Pasó junto a nosotros, haciendo temblar la tierra bajo sus talones; y apenas lo vio alejarse, Schultze me hizo cruzar la estrecha pista del Viento. Sin abandonar la soga de marras (que sin duda circunscribía todo el ambiente infernal y se ramificaba en su interior para uso de los viajeros), nos internamos en una zona que el astrólogo, con la mayor sangre fría, me declaró ser la de los
Homobarriktes
: en aquel pedazo de atmósfera, sujetos a la tierra por fuertes hilos, innumerables esquemas humanos que asumían las diversas formas del barrilete infantil cabeceaban en el aire violento, subían al cénit o bajaban de pronto, con un alegre restallar de flecos multicolores y un vivo meneo de colas de trapo. Seguía yo sus caprichosas evoluciones, cuando vi que dos de aquellos barriletes humanos, como si se hubieran enredado entre sí, describían una vertiginosa curva descendente hasta clavarse a nuestros pies. Se incorporaron al punto, riendo como locos, abrazándose y entrelazando sus flecos: eran un flaquísimo «papagayo» y una «bomba» octogonal muy rozagante: el «papagayo» reía con grave tono de trombón, la «bomba» reía con agudo timbre de clarinete. No bien disminuyeron los transportes de aquella hilaridad, «papagayo» y «bomba» echaron una mirada en torno; y, al vernos, estallaron en nuevas carcajadas.
—Pero, ¡si es él! —dijo el de la risa-clarinete, con voz de clarinete.
—¡El brujo de Saavedra! —exclamó el de la risa-trombón, con acento de trombón.
No dudé que los
homobarriletes
se referían al astrólogo:
—¿Quiénes son esas dos alegres caricaturas? —le pregunté.
—El dúo Barroso y Calandria —me respondió Schultze—. Dos presupuestívoros de Obras Públicas.
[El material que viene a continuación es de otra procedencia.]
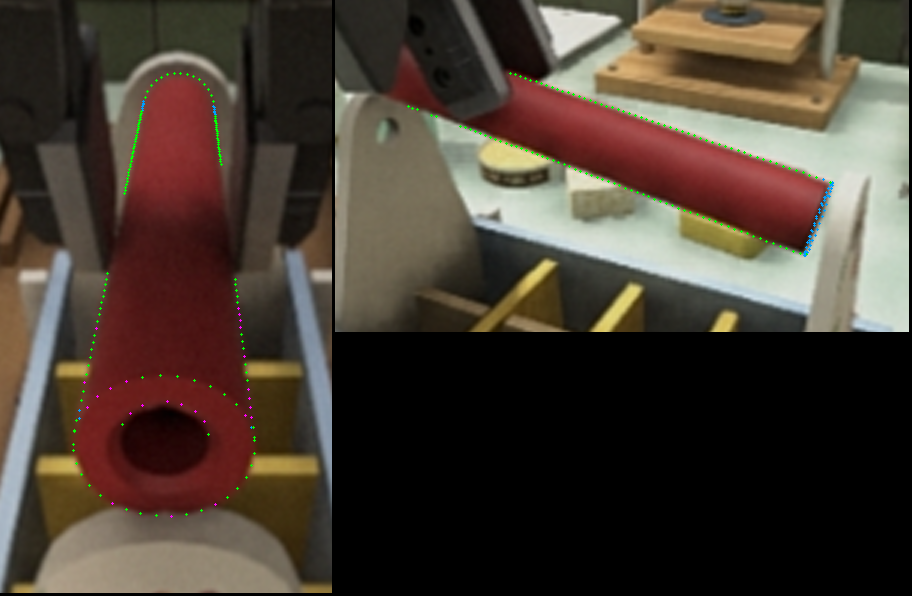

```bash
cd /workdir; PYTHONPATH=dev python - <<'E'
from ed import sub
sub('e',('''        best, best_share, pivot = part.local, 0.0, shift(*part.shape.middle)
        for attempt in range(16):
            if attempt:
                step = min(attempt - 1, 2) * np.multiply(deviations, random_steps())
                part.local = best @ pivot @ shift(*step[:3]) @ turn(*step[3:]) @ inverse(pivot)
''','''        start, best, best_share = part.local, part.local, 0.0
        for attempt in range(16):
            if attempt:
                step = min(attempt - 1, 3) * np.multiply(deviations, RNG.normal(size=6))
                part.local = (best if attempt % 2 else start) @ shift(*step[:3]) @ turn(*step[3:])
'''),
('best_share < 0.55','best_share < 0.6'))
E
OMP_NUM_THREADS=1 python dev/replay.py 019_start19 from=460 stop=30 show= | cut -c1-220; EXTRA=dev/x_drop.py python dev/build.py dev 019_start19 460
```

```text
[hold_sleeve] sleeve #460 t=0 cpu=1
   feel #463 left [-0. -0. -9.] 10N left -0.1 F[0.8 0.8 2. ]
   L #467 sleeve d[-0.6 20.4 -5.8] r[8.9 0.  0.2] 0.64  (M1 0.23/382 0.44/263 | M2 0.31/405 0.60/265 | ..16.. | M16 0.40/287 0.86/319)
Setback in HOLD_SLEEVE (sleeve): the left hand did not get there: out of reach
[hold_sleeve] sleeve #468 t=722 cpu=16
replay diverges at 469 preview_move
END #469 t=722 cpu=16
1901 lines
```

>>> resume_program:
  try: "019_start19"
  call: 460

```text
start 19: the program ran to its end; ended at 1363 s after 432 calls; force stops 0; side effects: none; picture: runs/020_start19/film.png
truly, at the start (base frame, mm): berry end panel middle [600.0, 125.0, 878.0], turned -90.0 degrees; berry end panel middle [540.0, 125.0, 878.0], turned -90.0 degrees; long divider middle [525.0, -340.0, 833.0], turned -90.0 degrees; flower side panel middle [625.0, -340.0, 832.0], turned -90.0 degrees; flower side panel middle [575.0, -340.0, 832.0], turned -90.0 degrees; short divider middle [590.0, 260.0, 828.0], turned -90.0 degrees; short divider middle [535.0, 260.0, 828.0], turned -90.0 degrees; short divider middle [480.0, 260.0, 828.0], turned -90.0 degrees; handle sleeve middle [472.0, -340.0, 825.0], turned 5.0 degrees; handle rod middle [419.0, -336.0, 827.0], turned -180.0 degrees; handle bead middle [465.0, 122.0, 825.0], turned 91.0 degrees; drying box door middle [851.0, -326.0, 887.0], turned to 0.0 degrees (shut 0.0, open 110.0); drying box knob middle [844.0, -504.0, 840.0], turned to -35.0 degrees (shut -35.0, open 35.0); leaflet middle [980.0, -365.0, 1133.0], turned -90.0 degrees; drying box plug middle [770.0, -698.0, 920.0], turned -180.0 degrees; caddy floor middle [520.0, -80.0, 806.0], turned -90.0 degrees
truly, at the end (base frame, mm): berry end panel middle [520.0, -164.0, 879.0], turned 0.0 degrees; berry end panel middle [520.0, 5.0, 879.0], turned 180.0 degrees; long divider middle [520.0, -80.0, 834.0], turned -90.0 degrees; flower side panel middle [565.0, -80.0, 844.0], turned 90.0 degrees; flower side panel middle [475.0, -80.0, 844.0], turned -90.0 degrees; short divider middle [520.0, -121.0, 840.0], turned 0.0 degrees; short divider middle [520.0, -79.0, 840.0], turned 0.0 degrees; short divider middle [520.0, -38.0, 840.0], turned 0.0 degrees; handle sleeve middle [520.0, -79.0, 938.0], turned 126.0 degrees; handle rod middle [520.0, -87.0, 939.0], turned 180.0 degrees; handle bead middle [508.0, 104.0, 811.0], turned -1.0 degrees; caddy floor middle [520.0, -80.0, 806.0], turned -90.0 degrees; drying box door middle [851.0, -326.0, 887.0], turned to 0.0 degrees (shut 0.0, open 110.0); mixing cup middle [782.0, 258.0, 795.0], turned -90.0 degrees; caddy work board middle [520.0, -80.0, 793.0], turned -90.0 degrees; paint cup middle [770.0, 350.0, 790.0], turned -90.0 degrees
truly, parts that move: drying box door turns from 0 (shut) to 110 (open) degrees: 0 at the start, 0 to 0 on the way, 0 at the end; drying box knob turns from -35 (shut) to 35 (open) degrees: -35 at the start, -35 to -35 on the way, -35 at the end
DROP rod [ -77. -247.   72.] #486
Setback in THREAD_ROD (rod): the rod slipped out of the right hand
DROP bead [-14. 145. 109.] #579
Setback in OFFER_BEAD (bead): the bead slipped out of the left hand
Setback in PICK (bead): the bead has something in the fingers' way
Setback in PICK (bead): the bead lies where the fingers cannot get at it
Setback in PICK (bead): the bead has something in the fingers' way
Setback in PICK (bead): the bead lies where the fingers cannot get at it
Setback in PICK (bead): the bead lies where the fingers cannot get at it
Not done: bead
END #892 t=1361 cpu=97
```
Ciento noventa pesos nominales que...
—Che, brujo —le interrumpió Barroso, el «papagayo», sin dejar de reír—. ¡Dame una fija para las carreras del domingo!
El astrólogo miró a uno y otro con dolorida severidad:
—¡Eso sí —les dijo—, carreristas y milongueros! Y debiéndole a cada santo una vela.
—Pero, ñato —arguyo Calandria en tono lastimero—, la vida es corta, y hay que gozarla.
—¡Sin dejarse ver por la oficina! —continuaba gruñendo Schultze—. Metidos tarde y noche en el café «Ramírez» de Saavedra, cuerpeándole al sastre, y engominados hasta el delirio. Agarrándose a trompadas en los partidos de fútbol, o colándose sin pagar en los bailes de la «Unione e Benevolenza».
—¡A veces
formábamos
! —protestó Calandria.
—Sí —admitió Schultze—. Pero antes de hacerlo se plantificaban una hora en el vestíbulo del salón, para estudiar el elemento femenino que iba entrando y resolver si valía la pena de sacar la entrada.
Barroso, el «papagayo», lo interrumpió aquí con un gesto de su cara verde y aguda:
—Nato —le dijo, clavándole dos ojos tristes que mendigaban comprensión—, ¿qué harías vos con ciento noventa pesos mensuales?
—Nuestro envidiado país —le contestó Schultze— está esperando las energías nuevas, los ánimos varoniles, los músculos vigorosos de su juventud, para entregarles el oro mineral de sus cordilleras, el oro vegetal de sus trigales, el oro animal de sus rebaños, el oro...
—¡No te mandes la parte, ñato! —le advirtió Calandria.
—Ñato —le dijo Barroso—, permitíme una sonrisa. Desde pibes en el colegio, nos enseñaron que tener las uñas limpias, los botines lustrados, la cabeza reluciente y el guardapolvo sin manchas era el ideal de todo buen argentino; y que si nos presentábamos de otra manera, se enojaría el retrato de Sarmiento que estaba en la dirección. ¿Te das cuenta? Después nos llenaron el mate de geografía, historia, ciencias naturales, matemáticas, instrucción cívica, gramática, y qué sé yo. Claro está que todo eso nos entraba por un oído y nos salía por el otro. Pero algo quedaba, y nos creímos intelectuales. Ahora, ¡decíle a un intelectual de uñas limpias que se dedique a un oficio cualquiera! No, ñato, no. Cuando salimos de la escuela nos miramos al espejo: guardapolvo intachable, manos cuidadas, caligrafía y unas cuantas virutas de ciencia. ¡Éramos ya el tipo inconfundible del Empleado Nacional!